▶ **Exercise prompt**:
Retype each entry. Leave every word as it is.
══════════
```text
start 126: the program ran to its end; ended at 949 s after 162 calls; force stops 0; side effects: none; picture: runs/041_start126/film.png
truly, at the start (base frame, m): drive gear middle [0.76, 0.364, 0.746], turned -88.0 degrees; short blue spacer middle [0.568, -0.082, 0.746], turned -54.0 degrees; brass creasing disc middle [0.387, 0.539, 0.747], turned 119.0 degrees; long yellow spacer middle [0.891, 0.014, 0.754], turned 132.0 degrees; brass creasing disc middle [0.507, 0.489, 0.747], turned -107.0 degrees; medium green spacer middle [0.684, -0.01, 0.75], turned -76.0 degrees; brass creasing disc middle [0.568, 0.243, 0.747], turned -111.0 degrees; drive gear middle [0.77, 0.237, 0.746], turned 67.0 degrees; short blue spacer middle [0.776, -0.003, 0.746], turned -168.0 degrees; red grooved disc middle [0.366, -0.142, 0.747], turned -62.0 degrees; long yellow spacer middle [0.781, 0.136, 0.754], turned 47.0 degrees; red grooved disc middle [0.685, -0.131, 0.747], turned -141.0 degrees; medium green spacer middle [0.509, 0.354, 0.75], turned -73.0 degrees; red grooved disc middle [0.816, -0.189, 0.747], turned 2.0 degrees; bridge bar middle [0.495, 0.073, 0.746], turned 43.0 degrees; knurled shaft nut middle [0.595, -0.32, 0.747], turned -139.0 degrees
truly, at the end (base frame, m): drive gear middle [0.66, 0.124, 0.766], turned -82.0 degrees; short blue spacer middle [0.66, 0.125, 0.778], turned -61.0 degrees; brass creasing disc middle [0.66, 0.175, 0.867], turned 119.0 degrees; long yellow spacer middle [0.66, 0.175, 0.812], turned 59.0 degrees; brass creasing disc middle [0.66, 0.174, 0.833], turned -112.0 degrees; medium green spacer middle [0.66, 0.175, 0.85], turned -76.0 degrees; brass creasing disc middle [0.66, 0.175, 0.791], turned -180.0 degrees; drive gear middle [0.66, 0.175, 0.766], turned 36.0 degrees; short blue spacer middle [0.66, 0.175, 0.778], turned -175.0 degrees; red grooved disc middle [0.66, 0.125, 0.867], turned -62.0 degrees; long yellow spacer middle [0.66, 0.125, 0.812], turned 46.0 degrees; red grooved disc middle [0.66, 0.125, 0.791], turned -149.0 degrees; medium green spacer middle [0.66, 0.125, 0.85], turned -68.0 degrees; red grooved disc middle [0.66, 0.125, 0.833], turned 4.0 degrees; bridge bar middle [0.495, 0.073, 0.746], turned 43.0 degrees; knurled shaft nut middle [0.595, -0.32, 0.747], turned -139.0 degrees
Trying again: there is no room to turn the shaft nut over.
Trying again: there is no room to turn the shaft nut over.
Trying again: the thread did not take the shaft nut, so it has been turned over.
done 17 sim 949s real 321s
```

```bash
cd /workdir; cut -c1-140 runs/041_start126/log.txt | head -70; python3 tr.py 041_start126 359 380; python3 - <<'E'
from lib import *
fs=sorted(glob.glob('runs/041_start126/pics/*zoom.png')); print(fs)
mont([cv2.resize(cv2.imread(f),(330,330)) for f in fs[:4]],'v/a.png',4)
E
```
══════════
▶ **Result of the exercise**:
```text
start 126: the program ran to its end; ended at 949 s after 162 calls; force stops 0; side effects: none; picture: runs/041_start126/film.png
truly, at the start (base frame, m): drive gear middle [0.76, 0.364, 0.746], turned -88.0 degrees; short blue spacer middle [0.568, -0.082, 0.746], turned -54.0 degrees; brass creasing disc middle [0.387, 0.539, 0.747], turned 119.0 degrees; long yellow spacer middle [0.891, 0.014, 0.754], turned 132.0 degrees; brass creasing disc middle [0.507, 0.489, 0.747], turned -107.0 degrees; medium green spacer middle [0.684, -0.01, 0.75], turned -76.0 degrees; brass creasing disc middle [0.568, 0.243, 0.747], turned -111.0 degrees; drive gear middle [0.77, 0.237, 0.746], turned 67.0 degrees; short blue spacer middle [0.776, -0.003, 0.746], turned -168.0 degrees; red grooved disc middle [0.366, -0.142, 0.747], turned -62.0 degrees; long yellow spacer middle [0.781, 0.136, 0.754], turned 47.0 degrees; red grooved disc middle [0.685, -0.131, 0.747], turned -141.0 degrees; medium green spacer middle [0.509, 0.354, 0.75], turned -73.0 degrees; red grooved disc middle [0.816, -0.189, 0.747], turned 2.0 degrees; bridge bar middle [0.495, 0.073, 0.746], turned 43.0 degrees; knurled shaft nut middle [0.595, -0.32, 0.747], turned -139.0 degrees
truly, at the end (base frame, m): drive gear middle [0.66, 0.124, 0.766], turned -82.0 degrees; short blue spacer middle [0.66, 0.125, 0.778], turned -61.0 degrees; brass creasing disc middle [0.66, 0.175, 0.867], turned 119.0 degrees; long yellow spacer middle [0.66, 0.175, 0.812], turned 59.0 degrees; brass creasing disc middle [0.66, 0.174, 0.833], turned -112.0 degrees; medium green spacer middle [0.66, 0.175, 0.85], turned -76.0 degrees; brass creasing disc middle [0.66, 0.175, 0.791], turned -180.0 degrees; drive gear middle [0.66, 0.175, 0.766], turned 36.0 degrees; short blue spacer middle [0.66, 0.175, 0.778], turned -175.0 degrees; red grooved disc middle [0.66, 0.125, 0.867], turned -62.0 degrees; long yellow spacer middle [0.66, 0.125, 0.812], turned 46.0 degrees; red grooved disc middle [0.66, 0.125, 0.791], turned -149.0 degrees; medium green spacer middle [0.66, 0.125, 0.85], turned -68.0 degrees; red grooved disc middle [0.66, 0.125, 0.833], turned 4.0 degrees; bridge bar middle [0.495, 0.073, 0.746], turned 43.0 degrees; knurled shaft nut middle [0.595, -0.32, 0.747], turned -139.0 degrees
Trying again: there is no room to turn the shaft nut over.
Trying again: there is no room to turn the shaft nut over.
Trying again: the thread did not take the shaft nut, so it has been turned over.
done 17 sim 949s real 321s
```

```bash
cd /workdir; cut -c1-140 runs/041_start126/log.txt | head -70; python3 tr.py 041_start126 359 380; python3 - <<'E'
from lib import *
fs=sorted(glob.glob('runs/041_start126/pics/*zoom.png')); print(fs)
mont([cv2.resize(cv2.imread(f),(330,330)) for f in fs[:4]],'v/a.png',4)
E
```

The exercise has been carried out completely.